論文ID: CJ-21-0121
A 65-year-old woman without a history of cardiac surgery underwent a catheter ablation procedure for paroxysmal atrial fibrillation (AF). She was receiving optimal anticoagulant therapy during the course of treatment because she had a CHADS2 score of 1 point and CHA2DS2-VASc score of 3 points. Preprocedural transesophageal echocardiography (TEE) did not show any thrombus, valvular disease or aneurysmal change of the interatrial septum (IAS). Left ventricular function was normal and the diameter of the left atrium (LA) was 36 mm (Figure A). Pulmonary vein isolation (PVI) using a second-generation cryoballoon (CB) catheter was performed with uninterrupted oral anticoagulants. After transseptal puncture using a radiofrequency puncture needle guided by intracardiac echocardiography, a 15Fr steerable sheath (Flexcath Advance, Medtronic) was inserted into the LA. PVI with the CB was performed for each PV with a LA dwell time of 60 min. At 3 months after the procedure, she had a recurrence of persistent AF, and TEE performed 4 months post-procedure revealed irregular mural thrombus formation near the LA site of the transseptal puncture (Figure B), as well as residual shunt flow (Figure C). After 12 months, disappearance of the thrombus was confirmed by echocardiography.
(A) Preprocedural TEE shows no thrombus in the heart. (B) Postprocedural TEE shows irregular mural thrombus formation near the left atrial site of the transseptal puncture (white arrow). (C) Residual shunt flow (white arrowhead). IAS, interatrial septum; LA, left atrium; RA, right atrium; TEE, transesophageal echocardiography.
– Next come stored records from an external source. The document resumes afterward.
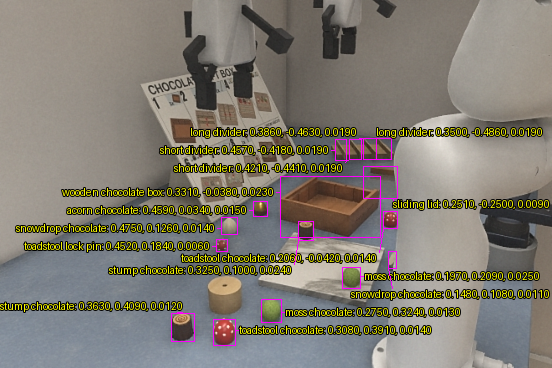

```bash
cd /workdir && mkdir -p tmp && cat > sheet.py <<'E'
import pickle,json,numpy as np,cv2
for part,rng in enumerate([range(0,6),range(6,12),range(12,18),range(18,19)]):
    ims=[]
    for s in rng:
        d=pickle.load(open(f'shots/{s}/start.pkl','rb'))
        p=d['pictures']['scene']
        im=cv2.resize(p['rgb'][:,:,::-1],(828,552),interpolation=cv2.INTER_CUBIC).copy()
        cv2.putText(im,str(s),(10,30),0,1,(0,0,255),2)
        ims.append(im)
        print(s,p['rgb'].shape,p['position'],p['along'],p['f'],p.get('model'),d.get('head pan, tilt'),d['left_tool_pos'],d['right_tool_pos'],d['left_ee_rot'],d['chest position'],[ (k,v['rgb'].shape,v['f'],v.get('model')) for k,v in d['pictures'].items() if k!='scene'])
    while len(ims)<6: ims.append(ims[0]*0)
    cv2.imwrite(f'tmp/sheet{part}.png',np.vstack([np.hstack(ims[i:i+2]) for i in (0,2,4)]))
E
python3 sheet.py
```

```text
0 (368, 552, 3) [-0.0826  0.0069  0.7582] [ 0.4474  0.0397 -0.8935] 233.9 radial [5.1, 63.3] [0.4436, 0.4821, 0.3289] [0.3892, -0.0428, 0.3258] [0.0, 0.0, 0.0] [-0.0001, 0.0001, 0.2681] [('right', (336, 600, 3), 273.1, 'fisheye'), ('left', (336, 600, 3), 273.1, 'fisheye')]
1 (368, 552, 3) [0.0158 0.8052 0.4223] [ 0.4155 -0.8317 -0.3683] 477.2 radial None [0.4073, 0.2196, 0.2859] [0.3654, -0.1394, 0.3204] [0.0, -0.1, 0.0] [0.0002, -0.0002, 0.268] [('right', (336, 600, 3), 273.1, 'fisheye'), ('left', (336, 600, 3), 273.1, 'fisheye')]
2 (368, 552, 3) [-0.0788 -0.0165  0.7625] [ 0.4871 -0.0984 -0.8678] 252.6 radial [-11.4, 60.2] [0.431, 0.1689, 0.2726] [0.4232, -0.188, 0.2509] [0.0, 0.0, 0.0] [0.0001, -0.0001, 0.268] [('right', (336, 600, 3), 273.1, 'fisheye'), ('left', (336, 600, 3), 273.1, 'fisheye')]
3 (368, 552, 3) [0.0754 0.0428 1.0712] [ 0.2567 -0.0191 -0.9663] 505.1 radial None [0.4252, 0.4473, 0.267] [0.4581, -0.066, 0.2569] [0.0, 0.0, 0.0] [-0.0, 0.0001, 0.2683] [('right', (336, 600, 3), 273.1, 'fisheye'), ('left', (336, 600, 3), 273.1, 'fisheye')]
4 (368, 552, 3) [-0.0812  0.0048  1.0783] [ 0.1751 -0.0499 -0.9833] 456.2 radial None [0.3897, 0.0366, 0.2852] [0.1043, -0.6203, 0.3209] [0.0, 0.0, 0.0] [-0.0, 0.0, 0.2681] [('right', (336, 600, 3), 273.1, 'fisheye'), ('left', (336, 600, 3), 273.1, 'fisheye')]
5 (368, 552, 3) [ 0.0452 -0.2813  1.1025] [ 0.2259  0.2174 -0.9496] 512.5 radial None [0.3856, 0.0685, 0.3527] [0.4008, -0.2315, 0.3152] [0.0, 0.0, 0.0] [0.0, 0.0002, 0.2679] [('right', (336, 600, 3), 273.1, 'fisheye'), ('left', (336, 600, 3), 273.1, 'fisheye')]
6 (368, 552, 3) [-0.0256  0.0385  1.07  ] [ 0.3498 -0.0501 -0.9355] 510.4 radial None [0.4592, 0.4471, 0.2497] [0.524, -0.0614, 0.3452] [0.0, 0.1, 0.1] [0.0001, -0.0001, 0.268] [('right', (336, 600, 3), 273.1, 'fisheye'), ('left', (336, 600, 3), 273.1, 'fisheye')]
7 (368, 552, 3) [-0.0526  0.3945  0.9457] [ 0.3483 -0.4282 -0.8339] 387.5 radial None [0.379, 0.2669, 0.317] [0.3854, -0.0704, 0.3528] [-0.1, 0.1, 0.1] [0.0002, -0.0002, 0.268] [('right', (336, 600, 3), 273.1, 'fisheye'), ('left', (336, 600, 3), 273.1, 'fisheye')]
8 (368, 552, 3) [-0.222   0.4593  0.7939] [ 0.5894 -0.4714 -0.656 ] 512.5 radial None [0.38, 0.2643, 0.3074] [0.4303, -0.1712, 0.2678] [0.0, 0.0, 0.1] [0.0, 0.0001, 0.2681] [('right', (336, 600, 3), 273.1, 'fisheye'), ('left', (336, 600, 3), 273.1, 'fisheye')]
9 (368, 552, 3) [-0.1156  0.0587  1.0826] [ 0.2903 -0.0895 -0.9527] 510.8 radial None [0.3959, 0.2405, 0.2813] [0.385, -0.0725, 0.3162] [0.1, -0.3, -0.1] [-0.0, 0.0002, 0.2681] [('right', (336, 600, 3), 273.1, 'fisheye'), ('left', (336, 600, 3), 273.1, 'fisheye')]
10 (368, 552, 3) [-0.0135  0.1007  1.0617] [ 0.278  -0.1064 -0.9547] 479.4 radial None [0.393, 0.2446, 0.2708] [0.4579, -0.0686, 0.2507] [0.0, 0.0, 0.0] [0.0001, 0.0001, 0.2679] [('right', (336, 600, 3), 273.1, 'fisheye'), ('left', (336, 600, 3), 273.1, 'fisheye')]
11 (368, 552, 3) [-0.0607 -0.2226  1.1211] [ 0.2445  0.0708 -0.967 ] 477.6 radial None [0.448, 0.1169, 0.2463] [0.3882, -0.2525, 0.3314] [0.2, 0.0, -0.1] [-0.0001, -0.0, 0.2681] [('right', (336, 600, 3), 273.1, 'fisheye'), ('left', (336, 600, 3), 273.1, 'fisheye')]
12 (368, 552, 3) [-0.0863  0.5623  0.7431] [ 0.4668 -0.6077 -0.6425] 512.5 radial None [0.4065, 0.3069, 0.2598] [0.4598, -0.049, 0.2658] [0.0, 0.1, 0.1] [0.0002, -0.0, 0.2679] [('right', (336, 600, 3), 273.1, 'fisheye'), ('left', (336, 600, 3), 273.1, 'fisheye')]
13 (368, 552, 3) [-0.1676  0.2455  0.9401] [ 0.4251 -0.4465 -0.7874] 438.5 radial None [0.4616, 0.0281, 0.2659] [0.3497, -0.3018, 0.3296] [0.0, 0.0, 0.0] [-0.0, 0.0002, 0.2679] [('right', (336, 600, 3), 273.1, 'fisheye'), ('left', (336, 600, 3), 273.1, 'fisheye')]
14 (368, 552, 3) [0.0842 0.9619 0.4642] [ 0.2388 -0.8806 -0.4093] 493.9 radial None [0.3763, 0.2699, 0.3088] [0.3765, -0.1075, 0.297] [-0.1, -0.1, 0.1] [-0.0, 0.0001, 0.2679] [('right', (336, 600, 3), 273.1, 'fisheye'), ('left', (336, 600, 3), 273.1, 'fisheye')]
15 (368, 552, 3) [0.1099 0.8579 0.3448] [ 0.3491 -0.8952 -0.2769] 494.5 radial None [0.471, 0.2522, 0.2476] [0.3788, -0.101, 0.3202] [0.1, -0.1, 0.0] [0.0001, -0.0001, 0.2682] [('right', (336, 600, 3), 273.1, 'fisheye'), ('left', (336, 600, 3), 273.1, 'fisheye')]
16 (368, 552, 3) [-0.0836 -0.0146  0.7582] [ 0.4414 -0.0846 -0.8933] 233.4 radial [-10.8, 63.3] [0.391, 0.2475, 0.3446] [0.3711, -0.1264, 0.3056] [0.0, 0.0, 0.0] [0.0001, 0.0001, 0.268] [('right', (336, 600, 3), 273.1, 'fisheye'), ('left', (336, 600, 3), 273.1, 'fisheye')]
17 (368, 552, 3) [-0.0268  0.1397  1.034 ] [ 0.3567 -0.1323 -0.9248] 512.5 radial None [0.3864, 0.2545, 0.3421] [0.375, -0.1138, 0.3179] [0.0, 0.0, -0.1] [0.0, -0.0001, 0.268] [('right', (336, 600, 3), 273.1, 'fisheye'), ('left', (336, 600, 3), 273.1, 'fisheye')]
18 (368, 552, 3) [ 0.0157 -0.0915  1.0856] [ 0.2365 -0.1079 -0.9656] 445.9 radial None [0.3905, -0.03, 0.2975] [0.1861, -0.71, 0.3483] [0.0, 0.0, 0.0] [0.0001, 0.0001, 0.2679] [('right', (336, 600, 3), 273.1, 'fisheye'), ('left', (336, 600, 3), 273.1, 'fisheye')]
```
This case suggests that thrombus can form near the transseptal puncture site several months after an AF ablation procedure despite optimal anticoagulant therapy. Although the mechanism is unknown, the thrombus may have formed as a result of endocardial injury caused by excessive manipulation of the catheter. This case also highlights the need to continue adequate anticoagulant therapy for several months after the procedure, even in patients at relatively low risk of embolic events and no episodes of AF recurrence.
K.K. is a member of Circulation Journal’s Editorial Team.